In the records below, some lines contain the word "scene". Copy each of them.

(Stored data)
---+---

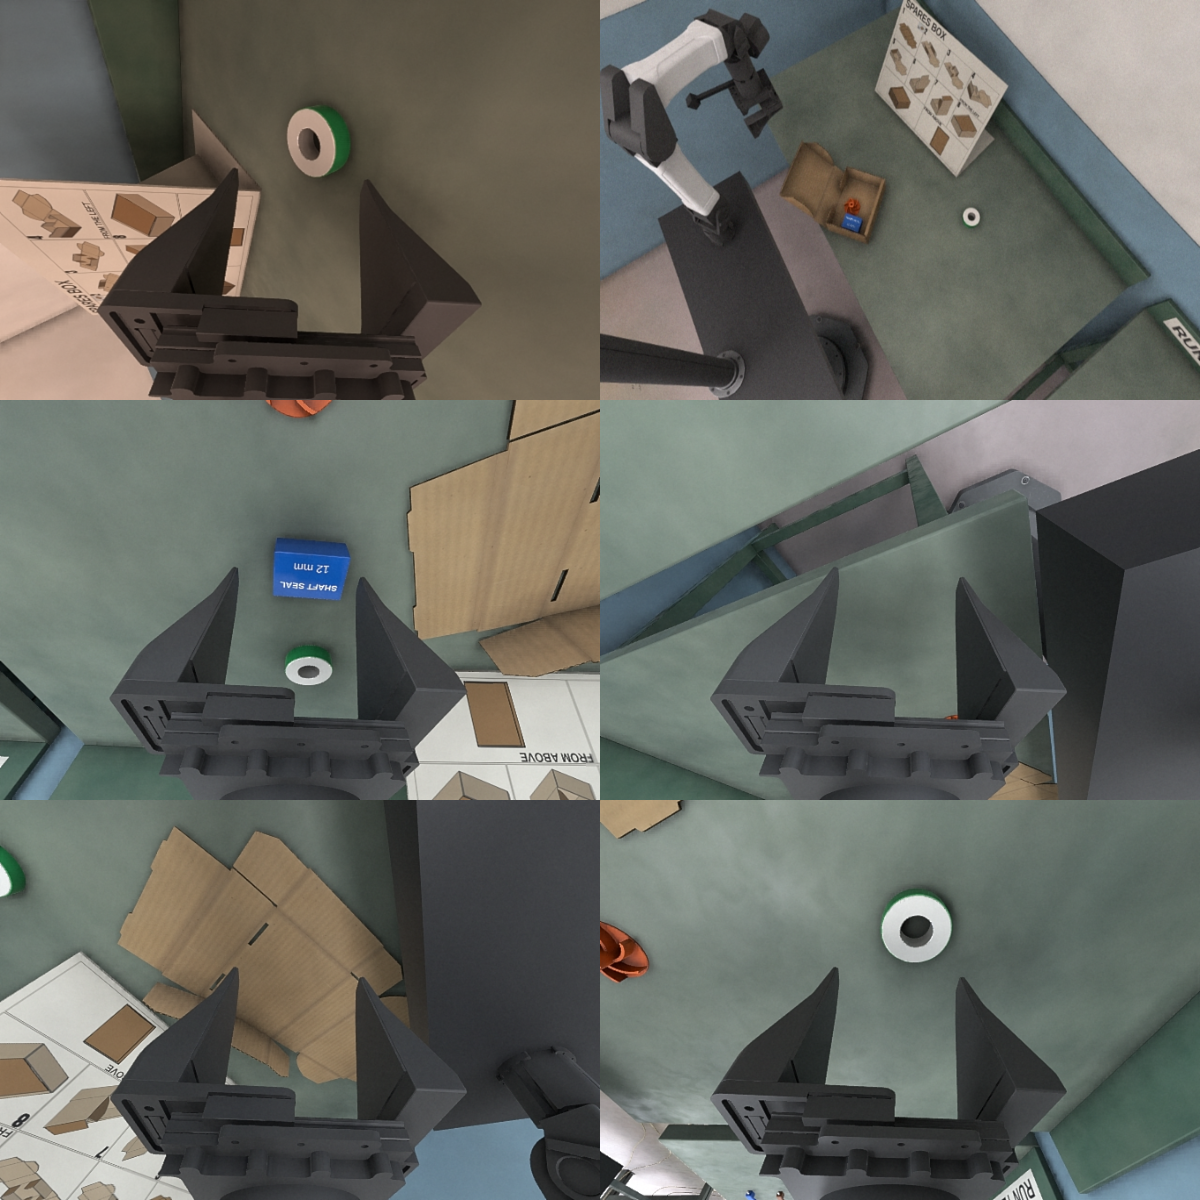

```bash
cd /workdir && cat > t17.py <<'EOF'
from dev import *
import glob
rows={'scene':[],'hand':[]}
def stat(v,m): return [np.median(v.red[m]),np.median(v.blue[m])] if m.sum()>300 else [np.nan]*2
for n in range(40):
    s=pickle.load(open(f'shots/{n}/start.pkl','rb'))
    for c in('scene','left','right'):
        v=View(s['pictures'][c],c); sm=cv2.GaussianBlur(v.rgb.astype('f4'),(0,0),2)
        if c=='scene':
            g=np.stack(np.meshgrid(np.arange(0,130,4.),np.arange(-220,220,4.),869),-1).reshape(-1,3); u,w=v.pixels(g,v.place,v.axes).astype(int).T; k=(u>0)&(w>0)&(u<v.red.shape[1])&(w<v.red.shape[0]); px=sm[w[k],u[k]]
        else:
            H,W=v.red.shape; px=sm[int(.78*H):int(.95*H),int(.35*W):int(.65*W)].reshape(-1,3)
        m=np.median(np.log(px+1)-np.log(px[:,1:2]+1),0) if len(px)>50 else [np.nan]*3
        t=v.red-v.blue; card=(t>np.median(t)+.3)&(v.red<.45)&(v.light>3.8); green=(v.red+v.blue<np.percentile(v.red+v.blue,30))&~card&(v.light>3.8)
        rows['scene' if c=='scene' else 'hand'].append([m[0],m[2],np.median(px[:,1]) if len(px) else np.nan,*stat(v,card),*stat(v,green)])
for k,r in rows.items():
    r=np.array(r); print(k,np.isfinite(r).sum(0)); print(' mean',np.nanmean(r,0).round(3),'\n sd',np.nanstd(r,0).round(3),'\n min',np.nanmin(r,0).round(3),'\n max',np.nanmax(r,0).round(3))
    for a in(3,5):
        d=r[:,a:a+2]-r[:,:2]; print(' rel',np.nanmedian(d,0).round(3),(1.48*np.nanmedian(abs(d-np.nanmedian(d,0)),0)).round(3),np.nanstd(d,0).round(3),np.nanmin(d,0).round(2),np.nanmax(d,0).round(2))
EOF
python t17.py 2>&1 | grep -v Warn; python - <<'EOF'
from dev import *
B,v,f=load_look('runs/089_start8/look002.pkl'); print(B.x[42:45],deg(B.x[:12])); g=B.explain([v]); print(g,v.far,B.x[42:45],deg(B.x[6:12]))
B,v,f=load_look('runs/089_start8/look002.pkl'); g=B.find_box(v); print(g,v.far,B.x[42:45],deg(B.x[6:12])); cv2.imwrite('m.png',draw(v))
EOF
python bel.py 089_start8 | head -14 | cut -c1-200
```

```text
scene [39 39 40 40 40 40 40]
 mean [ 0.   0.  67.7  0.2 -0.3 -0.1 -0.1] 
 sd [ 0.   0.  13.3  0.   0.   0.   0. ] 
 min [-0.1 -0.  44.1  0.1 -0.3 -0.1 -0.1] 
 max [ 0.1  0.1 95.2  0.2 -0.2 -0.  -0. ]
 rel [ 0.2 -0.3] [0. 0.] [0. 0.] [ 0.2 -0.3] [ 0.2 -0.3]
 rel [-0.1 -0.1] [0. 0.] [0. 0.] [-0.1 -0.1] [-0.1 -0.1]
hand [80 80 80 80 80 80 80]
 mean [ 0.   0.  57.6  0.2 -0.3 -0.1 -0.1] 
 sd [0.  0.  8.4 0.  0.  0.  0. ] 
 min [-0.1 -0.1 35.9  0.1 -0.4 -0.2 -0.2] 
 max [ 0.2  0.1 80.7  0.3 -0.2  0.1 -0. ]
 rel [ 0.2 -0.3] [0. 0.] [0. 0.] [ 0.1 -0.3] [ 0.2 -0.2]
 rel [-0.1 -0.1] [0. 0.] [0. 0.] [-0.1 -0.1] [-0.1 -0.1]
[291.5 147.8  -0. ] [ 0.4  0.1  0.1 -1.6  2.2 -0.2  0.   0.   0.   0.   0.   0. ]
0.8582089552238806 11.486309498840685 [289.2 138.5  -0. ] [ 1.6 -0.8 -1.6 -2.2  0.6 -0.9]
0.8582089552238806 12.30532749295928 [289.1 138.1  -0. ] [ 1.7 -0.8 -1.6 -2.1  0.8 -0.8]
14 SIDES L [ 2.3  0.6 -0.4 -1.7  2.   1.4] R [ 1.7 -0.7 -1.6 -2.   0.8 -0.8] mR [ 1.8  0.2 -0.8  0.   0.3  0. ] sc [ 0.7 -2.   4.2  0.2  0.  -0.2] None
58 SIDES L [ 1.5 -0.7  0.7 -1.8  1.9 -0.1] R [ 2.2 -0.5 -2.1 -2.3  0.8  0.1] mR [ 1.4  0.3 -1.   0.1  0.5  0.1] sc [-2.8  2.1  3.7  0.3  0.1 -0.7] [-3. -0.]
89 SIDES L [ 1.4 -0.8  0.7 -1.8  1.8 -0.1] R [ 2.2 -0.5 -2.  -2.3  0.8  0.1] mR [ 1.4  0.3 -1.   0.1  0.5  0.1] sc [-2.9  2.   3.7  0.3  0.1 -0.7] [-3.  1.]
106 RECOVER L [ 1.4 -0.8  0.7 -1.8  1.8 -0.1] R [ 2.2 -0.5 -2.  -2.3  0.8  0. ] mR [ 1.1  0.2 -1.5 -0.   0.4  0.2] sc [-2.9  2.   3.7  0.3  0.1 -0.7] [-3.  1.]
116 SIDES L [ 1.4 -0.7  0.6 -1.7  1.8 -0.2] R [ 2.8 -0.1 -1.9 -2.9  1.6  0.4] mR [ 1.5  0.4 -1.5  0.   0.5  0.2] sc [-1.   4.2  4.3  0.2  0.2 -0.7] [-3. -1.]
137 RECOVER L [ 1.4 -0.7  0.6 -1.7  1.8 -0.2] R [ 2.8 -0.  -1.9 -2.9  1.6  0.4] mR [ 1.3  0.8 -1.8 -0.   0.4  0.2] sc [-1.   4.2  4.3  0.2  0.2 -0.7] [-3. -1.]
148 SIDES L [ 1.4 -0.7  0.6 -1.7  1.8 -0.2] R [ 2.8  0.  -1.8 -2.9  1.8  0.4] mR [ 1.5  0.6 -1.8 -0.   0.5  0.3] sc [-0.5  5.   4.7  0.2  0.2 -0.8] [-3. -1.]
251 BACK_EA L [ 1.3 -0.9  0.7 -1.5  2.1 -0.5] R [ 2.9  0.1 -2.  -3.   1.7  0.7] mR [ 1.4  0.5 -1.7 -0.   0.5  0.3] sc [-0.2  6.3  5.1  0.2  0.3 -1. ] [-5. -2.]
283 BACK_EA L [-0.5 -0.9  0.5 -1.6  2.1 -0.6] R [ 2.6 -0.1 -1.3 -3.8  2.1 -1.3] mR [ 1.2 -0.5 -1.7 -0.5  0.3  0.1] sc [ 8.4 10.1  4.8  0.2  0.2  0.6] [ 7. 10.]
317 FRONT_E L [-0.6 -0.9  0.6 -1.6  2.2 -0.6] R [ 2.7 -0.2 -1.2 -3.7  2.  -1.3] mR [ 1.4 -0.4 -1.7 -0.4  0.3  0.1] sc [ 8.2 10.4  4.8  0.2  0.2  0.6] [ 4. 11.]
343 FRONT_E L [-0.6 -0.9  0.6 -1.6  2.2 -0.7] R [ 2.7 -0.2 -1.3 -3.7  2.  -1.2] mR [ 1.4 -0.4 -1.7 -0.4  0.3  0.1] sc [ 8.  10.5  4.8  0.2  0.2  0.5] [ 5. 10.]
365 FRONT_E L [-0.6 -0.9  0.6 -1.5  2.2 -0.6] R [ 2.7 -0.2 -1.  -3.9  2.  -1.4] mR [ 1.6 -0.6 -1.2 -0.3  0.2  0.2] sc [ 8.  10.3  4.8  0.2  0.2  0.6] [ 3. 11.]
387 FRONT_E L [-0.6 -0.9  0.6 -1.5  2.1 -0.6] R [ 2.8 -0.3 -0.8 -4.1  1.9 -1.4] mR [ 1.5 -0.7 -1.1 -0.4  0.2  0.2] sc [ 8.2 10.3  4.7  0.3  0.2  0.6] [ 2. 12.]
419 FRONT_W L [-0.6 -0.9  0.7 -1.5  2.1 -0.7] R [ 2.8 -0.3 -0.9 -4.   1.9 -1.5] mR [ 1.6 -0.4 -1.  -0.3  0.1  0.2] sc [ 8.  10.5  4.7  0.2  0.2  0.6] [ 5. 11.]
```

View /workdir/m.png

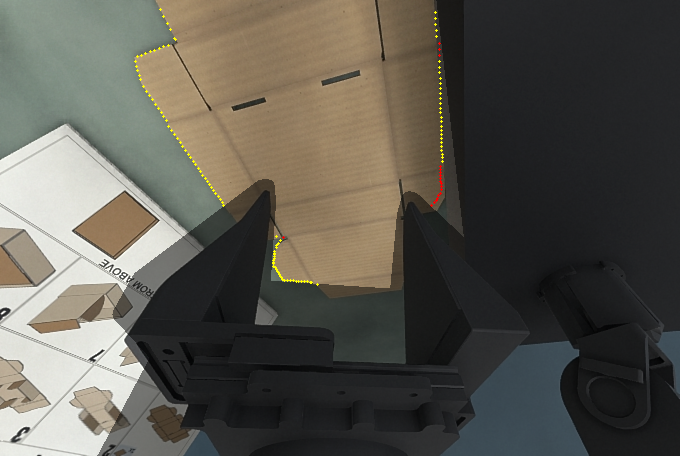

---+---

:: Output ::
rows={'scene':[],'hand':[]}
    for c in('scene','left','right'):
        if c=='scene':
        rows['scene' if c=='scene' else 'hand'].append([m[0],m[2],np.median(px[:,1]) if len(px) else np.nan,*stat(v,card),*stat(v,green)])
scene [39 39 40 40 40 40 40]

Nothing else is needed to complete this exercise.